El docente de la Facultad de Humanidades y Ciencias Sociales de la Universidad Nacional de la Patagonia San Juan Bosco, Daniel Cabral Marques, comparó la vida de los trabajadores petroleros en la década del 40 con la de los actuales operarios de la industria.
"Siempre se dice que la vida del trabajador petrolero en la década del 40 era dura. Sí, era dura porque las medidas de seguridad eran más precarias y los trabajadores estaban más expuestos a los fenómenos de la naturaleza, pero había otra cosa que hoy se han perdido los trabajadores que es la organización del tiempo a partir de jornadas laborales de ocho horas. Eso es algo histórico, los primeros sindicatos pelearon por un turno de ocho horas para tener más tiempo con la familia para descansar y no fue fácil", explica Cabral Marques.
"Las grandes luchas que se registraron en aquellos tiempos no eran muy bien vistas por el Gobierno nacional de turno y tuvo sus graves consecuencias, pero aun así se logró llegar al objetivo que fue tener turnos de ocho horas", argumentó.
Con el correr de los años y la consolidación de la actividad en manos privadas, las empresas fijaron reglas de juego donde en vez de trabajar ocho horas, se comenzarían a trabajar doce. "Todo eso se paga y todavía se mantiene. Hoy los sindicatos en vez de luchar por recuperar las ocho horas, pelean porque se le pague más al trabajador que está bien, pero es una condición de precariedad porque el trabajador está mucho más fuera de su contexto social y comunitario.

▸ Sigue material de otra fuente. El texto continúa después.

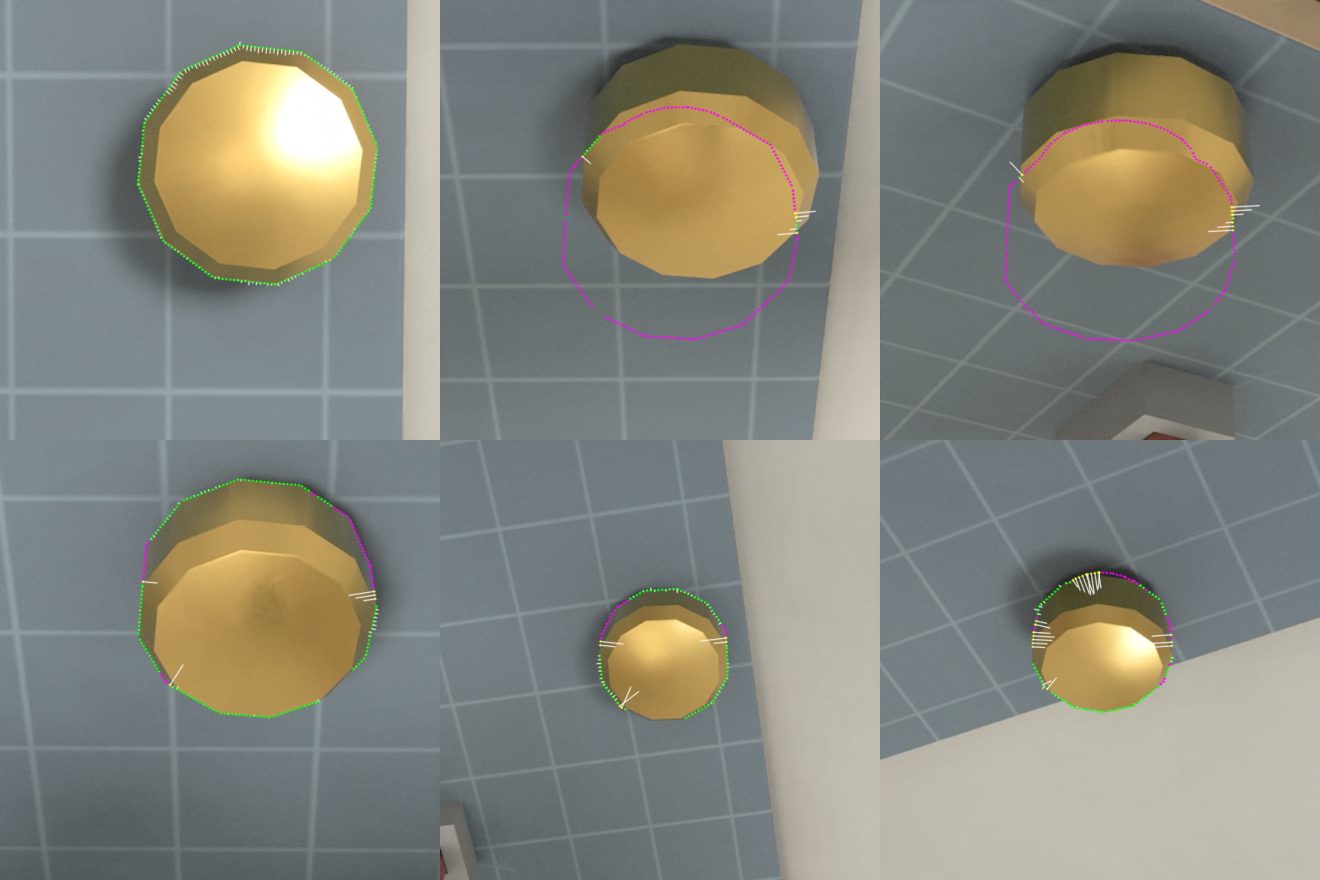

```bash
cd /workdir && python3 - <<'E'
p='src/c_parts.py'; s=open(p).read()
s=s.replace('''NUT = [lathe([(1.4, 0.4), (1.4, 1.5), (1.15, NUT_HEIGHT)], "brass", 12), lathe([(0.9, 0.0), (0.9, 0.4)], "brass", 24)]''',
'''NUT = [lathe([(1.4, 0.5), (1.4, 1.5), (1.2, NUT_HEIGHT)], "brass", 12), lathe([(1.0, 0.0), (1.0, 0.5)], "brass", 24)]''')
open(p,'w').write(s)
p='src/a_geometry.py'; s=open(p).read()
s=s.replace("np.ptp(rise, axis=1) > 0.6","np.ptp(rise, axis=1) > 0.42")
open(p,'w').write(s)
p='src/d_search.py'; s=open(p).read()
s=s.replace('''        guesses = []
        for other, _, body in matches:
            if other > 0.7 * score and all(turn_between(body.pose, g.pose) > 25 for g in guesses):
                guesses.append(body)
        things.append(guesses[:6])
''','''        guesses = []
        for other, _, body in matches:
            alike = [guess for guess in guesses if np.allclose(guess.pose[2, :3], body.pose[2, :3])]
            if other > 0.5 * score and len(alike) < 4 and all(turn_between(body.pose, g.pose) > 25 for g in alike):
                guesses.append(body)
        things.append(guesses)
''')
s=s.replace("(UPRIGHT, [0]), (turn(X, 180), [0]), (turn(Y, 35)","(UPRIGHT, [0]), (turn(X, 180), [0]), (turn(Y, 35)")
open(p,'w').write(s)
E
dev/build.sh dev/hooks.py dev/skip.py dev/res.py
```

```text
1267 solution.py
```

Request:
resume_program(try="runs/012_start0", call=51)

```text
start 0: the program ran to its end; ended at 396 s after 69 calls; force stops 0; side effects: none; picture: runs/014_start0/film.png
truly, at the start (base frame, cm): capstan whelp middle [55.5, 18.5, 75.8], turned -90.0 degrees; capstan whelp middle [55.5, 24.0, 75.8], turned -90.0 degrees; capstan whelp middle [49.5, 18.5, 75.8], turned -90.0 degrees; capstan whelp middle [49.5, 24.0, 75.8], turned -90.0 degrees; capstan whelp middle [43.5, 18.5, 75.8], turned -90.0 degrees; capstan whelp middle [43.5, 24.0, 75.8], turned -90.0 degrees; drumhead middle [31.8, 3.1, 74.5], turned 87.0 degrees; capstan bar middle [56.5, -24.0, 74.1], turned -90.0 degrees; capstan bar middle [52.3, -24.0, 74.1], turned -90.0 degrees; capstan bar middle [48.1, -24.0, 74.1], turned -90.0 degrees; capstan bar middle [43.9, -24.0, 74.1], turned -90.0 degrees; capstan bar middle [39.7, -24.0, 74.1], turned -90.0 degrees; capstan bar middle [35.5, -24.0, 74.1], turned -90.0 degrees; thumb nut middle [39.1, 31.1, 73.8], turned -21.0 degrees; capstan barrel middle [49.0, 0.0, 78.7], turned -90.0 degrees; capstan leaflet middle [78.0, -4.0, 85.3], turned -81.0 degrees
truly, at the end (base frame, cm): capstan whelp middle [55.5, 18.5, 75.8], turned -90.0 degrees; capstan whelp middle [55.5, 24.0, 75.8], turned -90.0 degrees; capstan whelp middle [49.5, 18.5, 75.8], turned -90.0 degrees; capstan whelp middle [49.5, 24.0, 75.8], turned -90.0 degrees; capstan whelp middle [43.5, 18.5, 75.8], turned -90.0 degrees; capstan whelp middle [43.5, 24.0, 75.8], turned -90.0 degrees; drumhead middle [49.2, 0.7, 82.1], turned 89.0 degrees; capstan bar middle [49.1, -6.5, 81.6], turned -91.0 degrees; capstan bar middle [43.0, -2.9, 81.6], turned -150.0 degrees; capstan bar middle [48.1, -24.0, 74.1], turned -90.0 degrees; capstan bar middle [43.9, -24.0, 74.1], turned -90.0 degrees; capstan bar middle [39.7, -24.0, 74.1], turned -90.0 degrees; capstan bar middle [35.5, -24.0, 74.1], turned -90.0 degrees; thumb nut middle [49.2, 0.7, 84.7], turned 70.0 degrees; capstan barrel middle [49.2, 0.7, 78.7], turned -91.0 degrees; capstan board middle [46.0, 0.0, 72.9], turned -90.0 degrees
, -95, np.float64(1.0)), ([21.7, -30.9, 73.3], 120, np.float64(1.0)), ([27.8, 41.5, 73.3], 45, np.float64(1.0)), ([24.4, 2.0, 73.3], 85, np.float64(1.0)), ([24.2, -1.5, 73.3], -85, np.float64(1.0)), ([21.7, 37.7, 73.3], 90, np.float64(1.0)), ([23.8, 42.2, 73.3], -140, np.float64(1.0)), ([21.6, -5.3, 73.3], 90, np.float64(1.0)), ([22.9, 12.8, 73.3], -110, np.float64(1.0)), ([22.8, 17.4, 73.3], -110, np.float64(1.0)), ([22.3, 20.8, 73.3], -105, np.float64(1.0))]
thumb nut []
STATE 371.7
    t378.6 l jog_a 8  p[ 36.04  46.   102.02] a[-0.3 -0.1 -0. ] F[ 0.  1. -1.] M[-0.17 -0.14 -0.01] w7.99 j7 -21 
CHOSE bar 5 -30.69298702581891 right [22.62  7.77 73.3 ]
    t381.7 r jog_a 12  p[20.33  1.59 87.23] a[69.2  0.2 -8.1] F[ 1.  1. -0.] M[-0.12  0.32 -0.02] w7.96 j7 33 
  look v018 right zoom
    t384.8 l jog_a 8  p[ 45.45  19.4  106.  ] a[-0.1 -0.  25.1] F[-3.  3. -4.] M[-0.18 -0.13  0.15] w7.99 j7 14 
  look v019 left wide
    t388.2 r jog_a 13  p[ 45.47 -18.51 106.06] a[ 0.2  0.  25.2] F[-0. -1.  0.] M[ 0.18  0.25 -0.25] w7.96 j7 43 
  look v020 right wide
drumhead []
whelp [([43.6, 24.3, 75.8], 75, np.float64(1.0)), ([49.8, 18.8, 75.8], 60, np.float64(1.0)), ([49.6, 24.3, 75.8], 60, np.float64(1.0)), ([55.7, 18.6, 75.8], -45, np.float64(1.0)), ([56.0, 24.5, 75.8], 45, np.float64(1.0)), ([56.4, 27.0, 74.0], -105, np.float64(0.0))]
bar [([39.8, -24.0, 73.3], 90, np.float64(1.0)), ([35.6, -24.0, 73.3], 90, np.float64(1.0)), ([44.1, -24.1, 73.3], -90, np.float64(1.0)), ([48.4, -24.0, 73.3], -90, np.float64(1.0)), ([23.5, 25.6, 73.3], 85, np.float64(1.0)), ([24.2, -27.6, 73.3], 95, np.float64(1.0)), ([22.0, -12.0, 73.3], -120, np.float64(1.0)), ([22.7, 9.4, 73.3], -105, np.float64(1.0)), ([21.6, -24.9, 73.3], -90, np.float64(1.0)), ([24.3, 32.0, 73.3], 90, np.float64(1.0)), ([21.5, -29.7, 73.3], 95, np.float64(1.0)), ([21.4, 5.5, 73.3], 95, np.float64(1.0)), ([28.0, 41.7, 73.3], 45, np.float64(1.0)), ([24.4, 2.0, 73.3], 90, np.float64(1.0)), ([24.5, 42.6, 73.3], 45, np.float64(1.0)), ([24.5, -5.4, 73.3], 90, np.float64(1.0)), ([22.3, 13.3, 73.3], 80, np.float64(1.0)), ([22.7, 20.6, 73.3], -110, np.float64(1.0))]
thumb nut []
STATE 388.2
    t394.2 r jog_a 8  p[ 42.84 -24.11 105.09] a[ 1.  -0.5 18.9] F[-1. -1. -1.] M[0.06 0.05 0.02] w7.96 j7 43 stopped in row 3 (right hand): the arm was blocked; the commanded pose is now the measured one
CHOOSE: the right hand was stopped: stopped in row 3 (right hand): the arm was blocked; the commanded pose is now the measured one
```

Es un problema grave. No es que viven mejor", opina el docente.
"Hoy hay una sobrecarga en el trabajo con menos protecciones sociales y eso a veces no se percibe porque muchos de los trabajadores no vivieron aquellas épocas sino que vivieron una etapa pos privatización y se naturaliza muchas cosas como pasar semanas y semanas en el campo", agrega.
Estas condiciones determinan que los trabajadores sientan un desarraigo muy grande en sus vidas y que prime un sentimiento de individualidad muy fuerte.
"En los años anteriores, las empresas petroleras generaban arraigo a contramano con esa mirada que los campamentos era un lugar de paso que no era así. Eso lo ves cuando vas a barrios como Astra o Diadema. Allí todavía existe ese sentimiento de comunidad y se puede encontrar grandes rasgos de identificación e identidad entre los vecinos", analiza.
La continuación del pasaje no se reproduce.